Cooperative inhibition of actin filaments in the absence of tropomyosin

We measured the inhibition of actin activated myosin subfragment-1 MgATPase activity in a solution containing no added KCl (5 mM PIPES.K2 (pH 7.1), 2.5 mM MgCl2, 1 mM DTT, 1 mM NaN3, 5 mM MgATP). Maximal inhibition was observed with substoichiometric concentrations of caldesmon, caldesmon domain 4, troponin and troponin I. In six experiments using different preparations of actin, S-1 and caldesmon 50% inhibition required 0.09 ± 0.01 (sem) caldesmon added per actin.
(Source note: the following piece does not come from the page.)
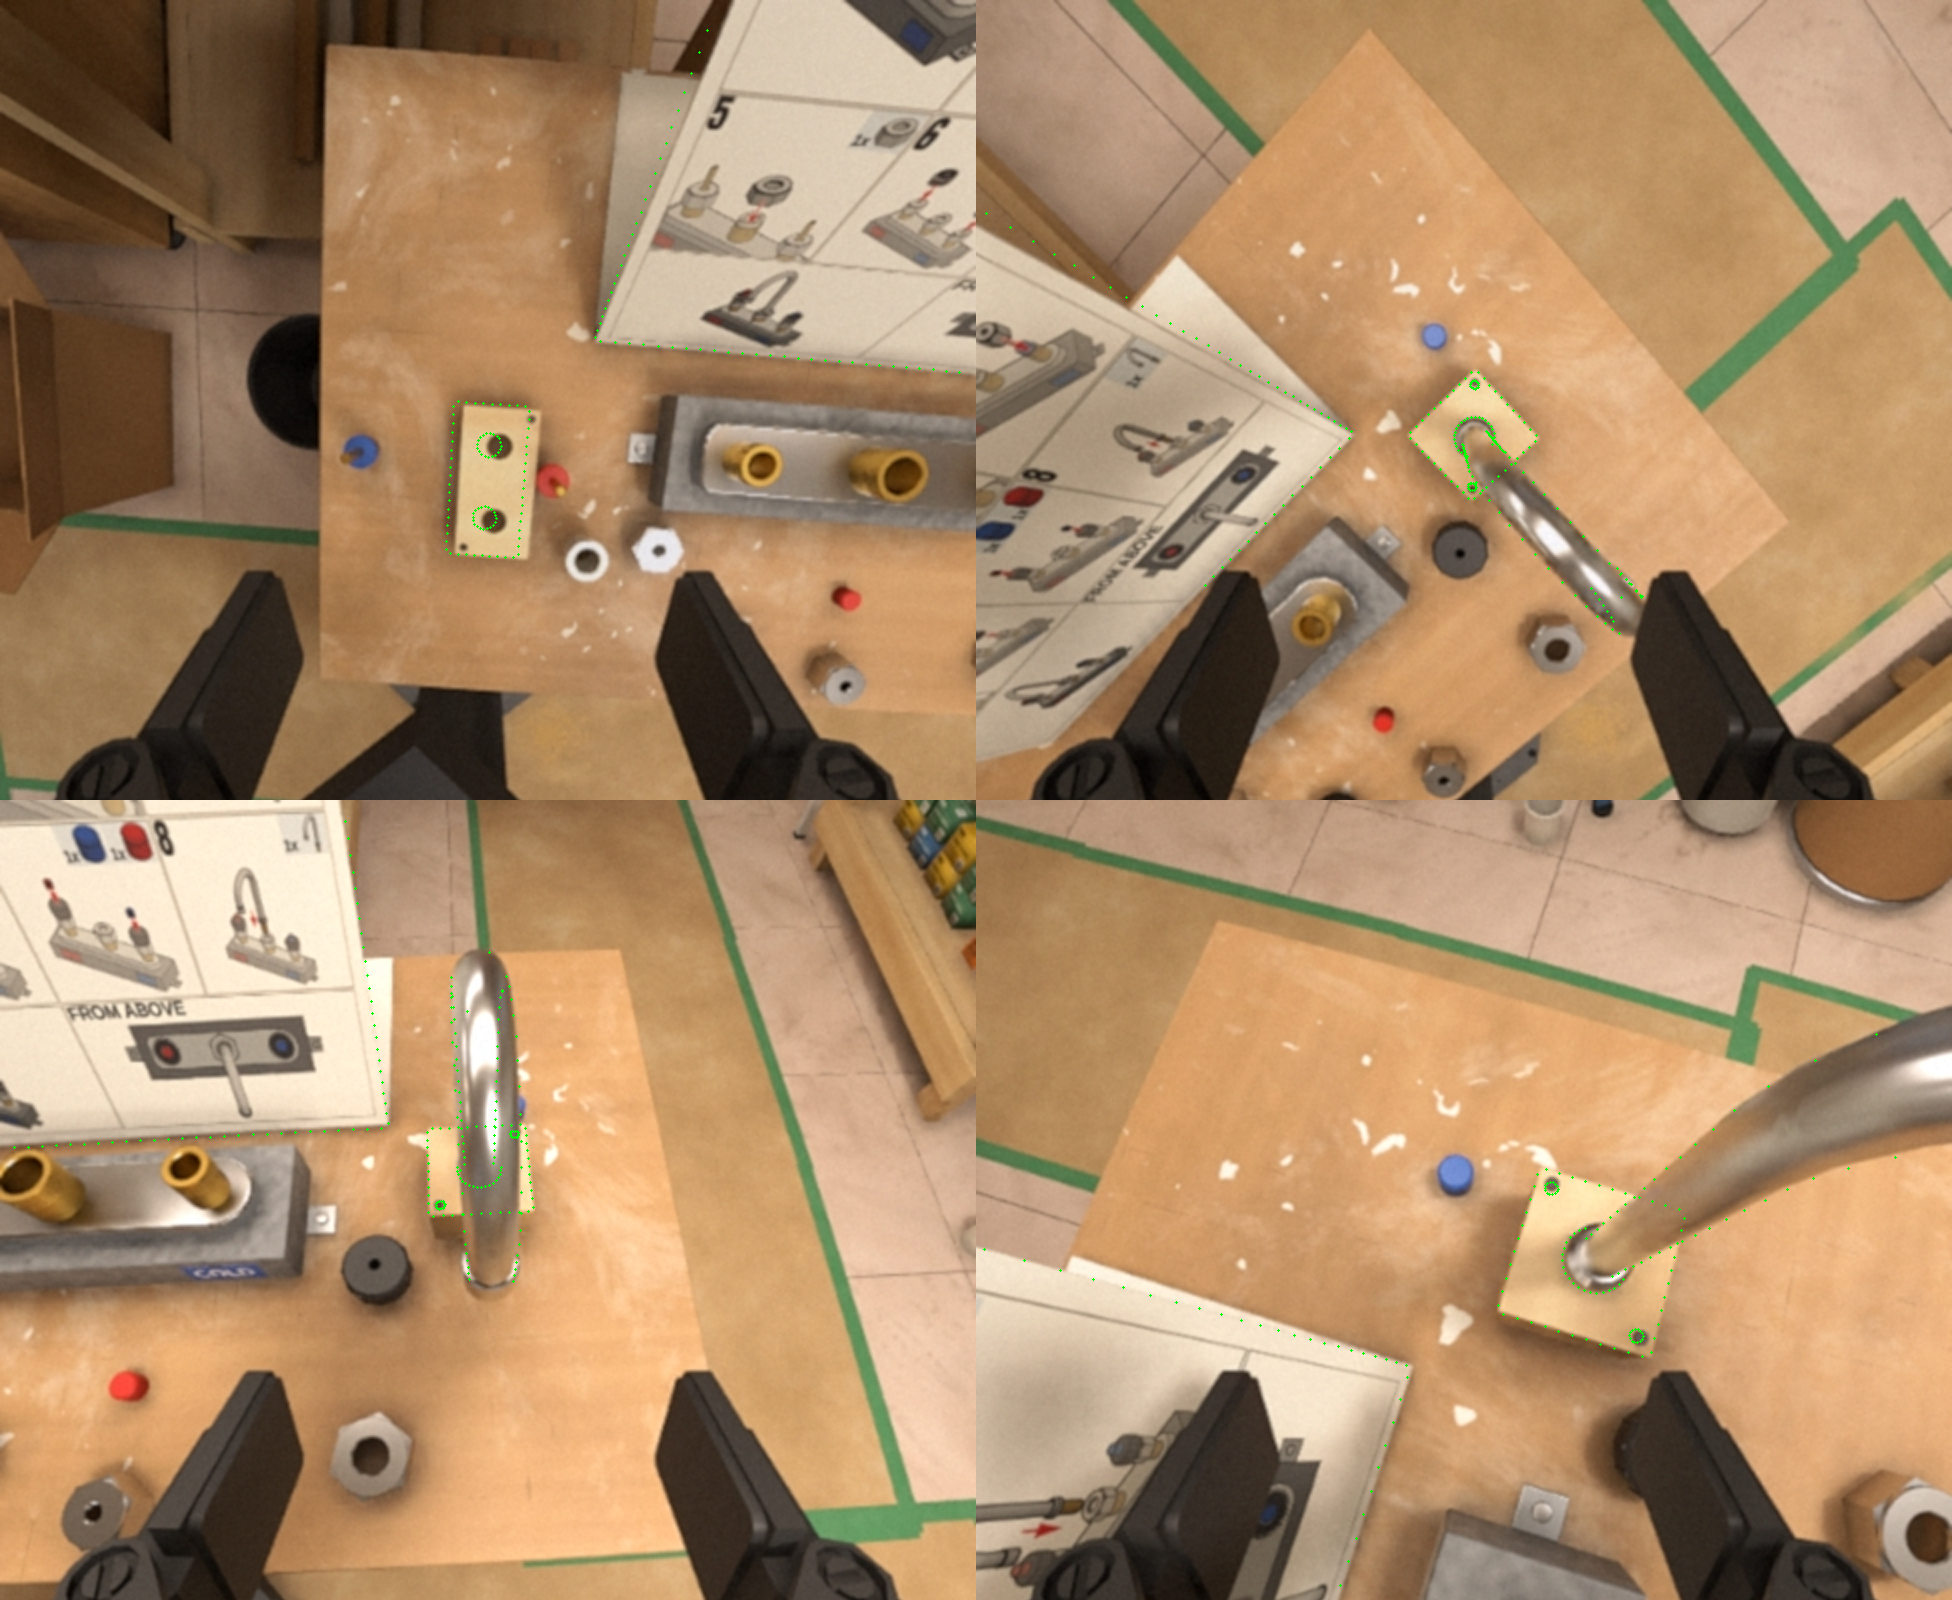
This compares with 0.66 ± 0.32 (sem, n = 5) caldesmon per actin for 50% inhibition in the presence of 60 mM KCl. With caldesmon domain 4, 50% inhibition was achieved with 0.17 ± 0.08 (n = 11) domain 4 added per actin. We measured the amount of caldesmon bound at the same time as inhibition. Complete inhibition of actin activated ATPase needed only one caldesmon bound per 5.0 ± 0.5 (sem, n = 5) actin monomers or one caldesmon domain 4 bound per 3.9 ± 0.6 (sem, n = 3) actin monomers at zero KCl. We conclude that under these conditions inhibition of actin is cooperative despite the absence of tropomyosin. We measured the effect of caldesmon inhibition upon S-1 binding to actin. S-1.ADP.Pi (weak binding) was not affected by caldesmon concentrations giving 80% inhibition, however S-1.ADP (strong binding) was highly cooperative, being very weak at <0.3 μM but indistinguishable from uninhibited actin at >2 μM S-1.ADP. We conclude that actin can exist in two activity states corresponding to the ‘on’ and ‘off’ states of actin–tropomyosin and inhibitory proteins function as allosteric-cooperative inhibitors of actin. The implications of these findings for the role of tropomyosin in thin filament regulation are discussed.